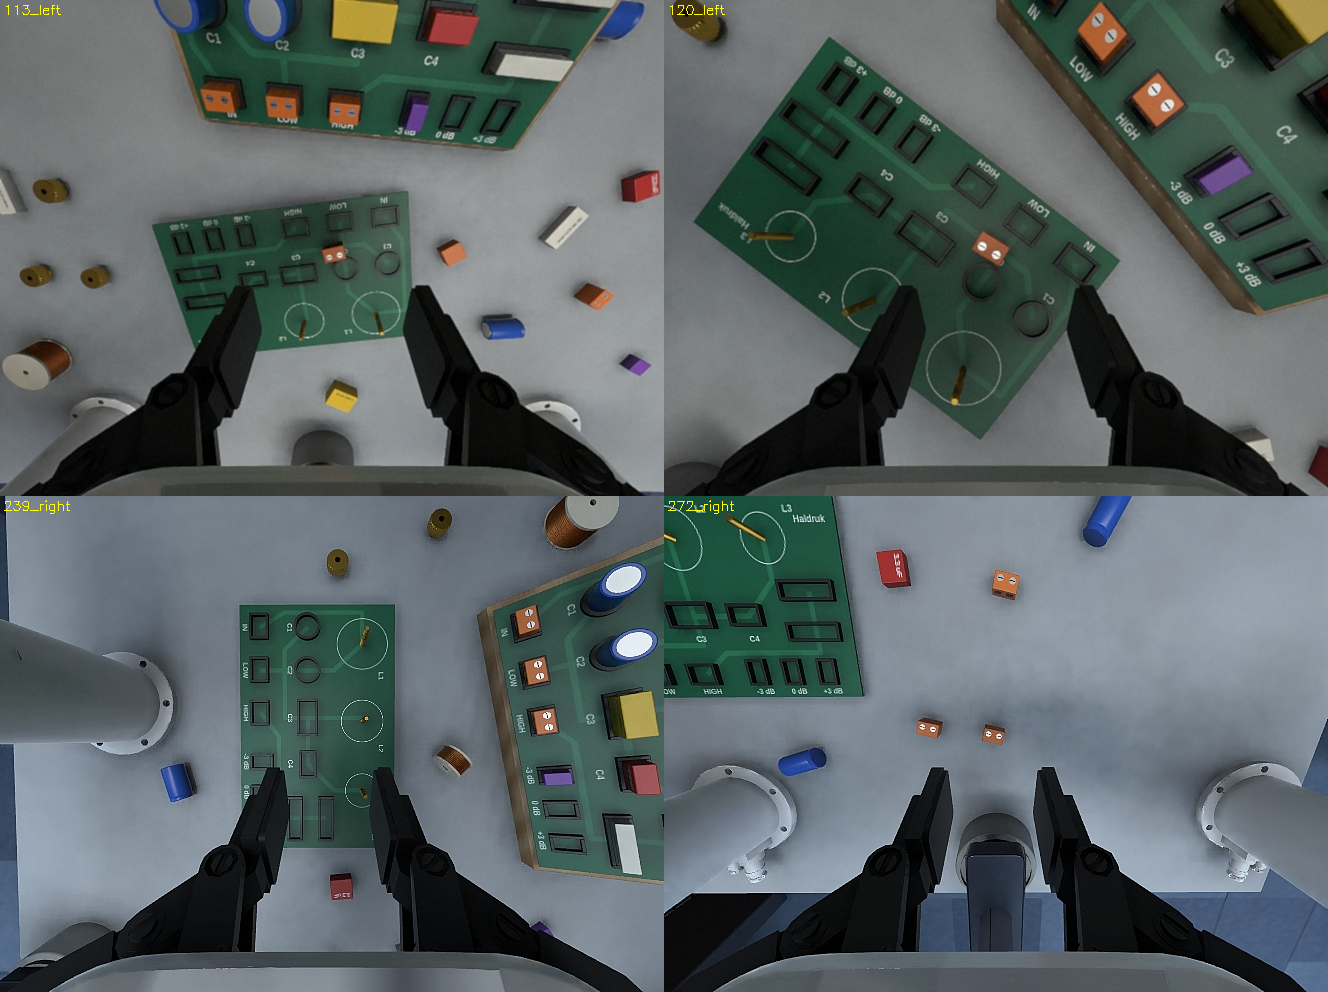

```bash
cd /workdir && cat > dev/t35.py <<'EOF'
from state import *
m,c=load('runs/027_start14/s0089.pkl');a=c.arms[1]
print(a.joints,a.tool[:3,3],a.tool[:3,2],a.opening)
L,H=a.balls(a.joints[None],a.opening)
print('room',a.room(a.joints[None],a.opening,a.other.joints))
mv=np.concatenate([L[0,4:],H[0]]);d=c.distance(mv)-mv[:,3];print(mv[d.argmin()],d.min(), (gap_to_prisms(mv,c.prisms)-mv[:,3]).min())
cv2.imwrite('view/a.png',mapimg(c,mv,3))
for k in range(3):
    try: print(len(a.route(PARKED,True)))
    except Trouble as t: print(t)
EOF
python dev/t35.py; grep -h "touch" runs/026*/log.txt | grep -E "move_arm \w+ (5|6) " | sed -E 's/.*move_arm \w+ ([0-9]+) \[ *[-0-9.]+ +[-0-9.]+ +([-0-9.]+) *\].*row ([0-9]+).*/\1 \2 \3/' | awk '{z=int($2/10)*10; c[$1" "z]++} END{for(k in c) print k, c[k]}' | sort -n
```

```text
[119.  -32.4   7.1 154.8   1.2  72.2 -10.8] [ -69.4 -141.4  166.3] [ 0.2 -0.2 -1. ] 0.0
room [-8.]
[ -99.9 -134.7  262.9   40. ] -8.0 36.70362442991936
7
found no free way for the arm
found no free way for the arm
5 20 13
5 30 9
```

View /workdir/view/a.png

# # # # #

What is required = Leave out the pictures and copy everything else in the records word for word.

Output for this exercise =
```bash
cd /workdir && cat > dev/t35.py <<'EOF'
from state import *
m,c=load('runs/027_start14/s0089.pkl');a=c.arms[1]
print(a.joints,a.tool[:3,3],a.tool[:3,2],a.opening)
L,H=a.balls(a.joints[None],a.opening)
print('room',a.room(a.joints[None],a.opening,a.other.joints))
mv=np.concatenate([L[0,4:],H[0]]);d=c.distance(mv)-mv[:,3];print(mv[d.argmin()],d.min(), (gap_to_prisms(mv,c.prisms)-mv[:,3]).min())
cv2.imwrite('view/a.png',mapimg(c,mv,3))
for k in range(3):
    try: print(len(a.route(PARKED,True)))
    except Trouble as t: print(t)
EOF
python dev/t35.py; grep -h "touch" runs/026*/log.txt | grep -E "move_arm \w+ (5|6) " | sed -E 's/.*move_arm \w+ ([0-9]+) \[ *[-0-9.]+ +[-0-9.]+ +([-0-9.]+) *\].*row ([0-9]+).*/\1 \2 \3/' | awk '{z=int($2/10)*10; c[$1" "z]++} END{for(k in c) print k, c[k]}' | sort -n
```

```text
[119.  -32.4   7.1 154.8   1.2  72.2 -10.8] [ -69.4 -141.4  166.3] [ 0.2 -0.2 -1. ] 0.0
room [-8.]
[ -99.9 -134.7  262.9   40. ] -8.0 36.70362442991936
7
found no free way for the arm
found no free way for the arm
5 20 13
5 30 9
```

View /workdir/view/a.png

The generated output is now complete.